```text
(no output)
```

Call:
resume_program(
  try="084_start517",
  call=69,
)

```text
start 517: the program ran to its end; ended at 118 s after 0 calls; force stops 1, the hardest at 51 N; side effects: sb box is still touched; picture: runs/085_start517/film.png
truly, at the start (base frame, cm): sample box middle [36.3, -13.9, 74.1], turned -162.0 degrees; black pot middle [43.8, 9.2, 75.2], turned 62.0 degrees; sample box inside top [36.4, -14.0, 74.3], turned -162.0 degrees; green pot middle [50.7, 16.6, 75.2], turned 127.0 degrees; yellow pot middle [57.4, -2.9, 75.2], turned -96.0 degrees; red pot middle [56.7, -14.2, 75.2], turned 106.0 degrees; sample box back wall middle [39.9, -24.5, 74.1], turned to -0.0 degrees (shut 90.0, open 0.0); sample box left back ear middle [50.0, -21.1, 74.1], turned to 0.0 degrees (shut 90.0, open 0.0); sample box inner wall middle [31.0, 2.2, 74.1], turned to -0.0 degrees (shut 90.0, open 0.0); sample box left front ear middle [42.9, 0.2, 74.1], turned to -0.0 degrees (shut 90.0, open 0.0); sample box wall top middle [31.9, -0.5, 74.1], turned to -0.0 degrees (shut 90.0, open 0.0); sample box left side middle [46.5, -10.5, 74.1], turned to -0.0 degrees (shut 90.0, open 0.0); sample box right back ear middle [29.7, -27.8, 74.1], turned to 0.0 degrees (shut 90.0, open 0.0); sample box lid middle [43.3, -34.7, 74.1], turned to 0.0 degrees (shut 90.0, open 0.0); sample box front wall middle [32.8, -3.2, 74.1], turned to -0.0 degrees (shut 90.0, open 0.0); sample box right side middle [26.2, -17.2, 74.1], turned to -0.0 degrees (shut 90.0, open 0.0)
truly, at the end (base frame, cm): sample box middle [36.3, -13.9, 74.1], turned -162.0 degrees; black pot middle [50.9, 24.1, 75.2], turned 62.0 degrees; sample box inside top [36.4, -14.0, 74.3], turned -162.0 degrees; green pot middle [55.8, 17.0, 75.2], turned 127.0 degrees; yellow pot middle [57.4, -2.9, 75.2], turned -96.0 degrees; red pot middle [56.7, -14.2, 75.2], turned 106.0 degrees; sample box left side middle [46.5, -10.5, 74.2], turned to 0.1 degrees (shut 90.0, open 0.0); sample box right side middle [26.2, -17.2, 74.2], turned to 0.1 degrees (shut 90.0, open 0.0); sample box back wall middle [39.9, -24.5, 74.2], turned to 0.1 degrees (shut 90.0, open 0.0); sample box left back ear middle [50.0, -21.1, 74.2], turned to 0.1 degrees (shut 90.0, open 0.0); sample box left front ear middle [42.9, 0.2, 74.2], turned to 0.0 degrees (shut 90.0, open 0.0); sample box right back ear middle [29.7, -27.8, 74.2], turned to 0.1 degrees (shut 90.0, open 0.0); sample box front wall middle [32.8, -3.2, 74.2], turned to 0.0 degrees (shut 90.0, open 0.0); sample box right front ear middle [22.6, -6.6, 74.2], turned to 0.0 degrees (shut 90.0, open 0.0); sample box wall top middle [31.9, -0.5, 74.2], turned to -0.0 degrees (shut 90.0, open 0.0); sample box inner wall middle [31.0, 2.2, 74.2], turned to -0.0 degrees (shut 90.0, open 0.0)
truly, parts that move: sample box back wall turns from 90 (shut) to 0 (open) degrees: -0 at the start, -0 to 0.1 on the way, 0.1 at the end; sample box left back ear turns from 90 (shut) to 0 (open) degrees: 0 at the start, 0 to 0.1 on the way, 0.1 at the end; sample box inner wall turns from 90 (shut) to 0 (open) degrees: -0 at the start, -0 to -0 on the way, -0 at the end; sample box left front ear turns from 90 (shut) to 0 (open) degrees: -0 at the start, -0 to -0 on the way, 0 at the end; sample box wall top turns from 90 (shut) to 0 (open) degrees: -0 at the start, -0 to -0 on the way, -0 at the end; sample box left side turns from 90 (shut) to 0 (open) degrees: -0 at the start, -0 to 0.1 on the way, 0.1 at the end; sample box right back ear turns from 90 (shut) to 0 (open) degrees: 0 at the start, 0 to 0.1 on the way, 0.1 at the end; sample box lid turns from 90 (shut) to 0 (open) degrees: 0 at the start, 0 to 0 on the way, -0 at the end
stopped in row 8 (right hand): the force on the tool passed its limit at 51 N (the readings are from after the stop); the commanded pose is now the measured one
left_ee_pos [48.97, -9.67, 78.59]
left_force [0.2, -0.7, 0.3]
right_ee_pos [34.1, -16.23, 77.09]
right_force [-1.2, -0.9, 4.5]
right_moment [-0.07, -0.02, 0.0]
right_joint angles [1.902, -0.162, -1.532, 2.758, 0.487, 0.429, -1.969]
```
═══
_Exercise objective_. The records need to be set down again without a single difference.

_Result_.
```text
(no output)
```

Call:
resume_program(
  try="084_start517",
  call=69,
)

```text
start 517: the program ran to its end; ended at 118 s after 0 calls; force stops 1, the hardest at 51 N; side effects: sb box is still touched; picture: runs/085_start517/film.png
truly, at the start (base frame, cm): sample box middle [36.3, -13.9, 74.1], turned -162.0 degrees; black pot middle [43.8, 9.2, 75.2], turned 62.0 degrees; sample box inside top [36.4, -14.0, 74.3], turned -162.0 degrees; green pot middle [50.7, 16.6, 75.2], turned 127.0 degrees; yellow pot middle [57.4, -2.9, 75.2], turned -96.0 degrees; red pot middle [56.7, -14.2, 75.2], turned 106.0 degrees; sample box back wall middle [39.9, -24.5, 74.1], turned to -0.0 degrees (shut 90.0, open 0.0); sample box left back ear middle [50.0, -21.1, 74.1], turned to 0.0 degrees (shut 90.0, open 0.0); sample box inner wall middle [31.0, 2.2, 74.1], turned to -0.0 degrees (shut 90.0, open 0.0); sample box left front ear middle [42.9, 0.2, 74.1], turned to -0.0 degrees (shut 90.0, open 0.0); sample box wall top middle [31.9, -0.5, 74.1], turned to -0.0 degrees (shut 90.0, open 0.0); sample box left side middle [46.5, -10.5, 74.1], turned to -0.0 degrees (shut 90.0, open 0.0); sample box right back ear middle [29.7, -27.8, 74.1], turned to 0.0 degrees (shut 90.0, open 0.0); sample box lid middle [43.3, -34.7, 74.1], turned to 0.0 degrees (shut 90.0, open 0.0); sample box front wall middle [32.8, -3.2, 74.1], turned to -0.0 degrees (shut 90.0, open 0.0); sample box right side middle [26.2, -17.2, 74.1], turned to -0.0 degrees (shut 90.0, open 0.0)
truly, at the end (base frame, cm): sample box middle [36.3, -13.9, 74.1], turned -162.0 degrees; black pot middle [50.9, 24.1, 75.2], turned 62.0 degrees; sample box inside top [36.4, -14.0, 74.3], turned -162.0 degrees; green pot middle [55.8, 17.0, 75.2], turned 127.0 degrees; yellow pot middle [57.4, -2.9, 75.2], turned -96.0 degrees; red pot middle [56.7, -14.2, 75.2], turned 106.0 degrees; sample box left side middle [46.5, -10.5, 74.2], turned to 0.1 degrees (shut 90.0, open 0.0); sample box right side middle [26.2, -17.2, 74.2], turned to 0.1 degrees (shut 90.0, open 0.0); sample box back wall middle [39.9, -24.5, 74.2], turned to 0.1 degrees (shut 90.0, open 0.0); sample box left back ear middle [50.0, -21.1, 74.2], turned to 0.1 degrees (shut 90.0, open 0.0); sample box left front ear middle [42.9, 0.2, 74.2], turned to 0.0 degrees (shut 90.0, open 0.0); sample box right back ear middle [29.7, -27.8, 74.2], turned to 0.1 degrees (shut 90.0, open 0.0); sample box front wall middle [32.8, -3.2, 74.2], turned to 0.0 degrees (shut 90.0, open 0.0); sample box right front ear middle [22.6, -6.6, 74.2], turned to 0.0 degrees (shut 90.0, open 0.0); sample box wall top middle [31.9, -0.5, 74.2], turned to -0.0 degrees (shut 90.0, open 0.0); sample box inner wall middle [31.0, 2.2, 74.2], turned to -0.0 degrees (shut 90.0, open 0.0)
truly, parts that move: sample box back wall turns from 90 (shut) to 0 (open) degrees: -0 at the start, -0 to 0.1 on the way, 0.1 at the end; sample box left back ear turns from 90 (shut) to 0 (open) degrees: 0 at the start, 0 to 0.1 on the way, 0.1 at the end; sample box inner wall turns from 90 (shut) to 0 (open) degrees: -0 at the start, -0 to -0 on the way, -0 at the end; sample box left front ear turns from 90 (shut) to 0 (open) degrees: -0 at the start, -0 to -0 on the way, 0 at the end; sample box wall top turns from 90 (shut) to 0 (open) degrees: -0 at the start, -0 to -0 on the way, -0 at the end; sample box left side turns from 90 (shut) to 0 (open) degrees: -0 at the start, -0 to 0.1 on the way, 0.1 at the end; sample box right back ear turns from 90 (shut) to 0 (open) degrees: 0 at the start, 0 to 0.1 on the way, 0.1 at the end; sample box lid turns from 90 (shut) to 0 (open) degrees: 0 at the start, 0 to 0 on the way, -0 at the end
stopped in row 8 (right hand): the force on the tool passed its limit at 51 N (the readings are from after the stop); the commanded pose is now the measured one
left_ee_pos [48.97, -9.67, 78.59]
left_force [0.2, -0.7, 0.3]
right_ee_pos [34.1, -16.23, 77.09]
right_force [-1.2, -0.9, 4.5]
right_moment [-0.07, -0.02, 0.0]
right_joint angles [1.902, -0.162, -1.532, 2.758, 0.487, 0.429, -1.969]
```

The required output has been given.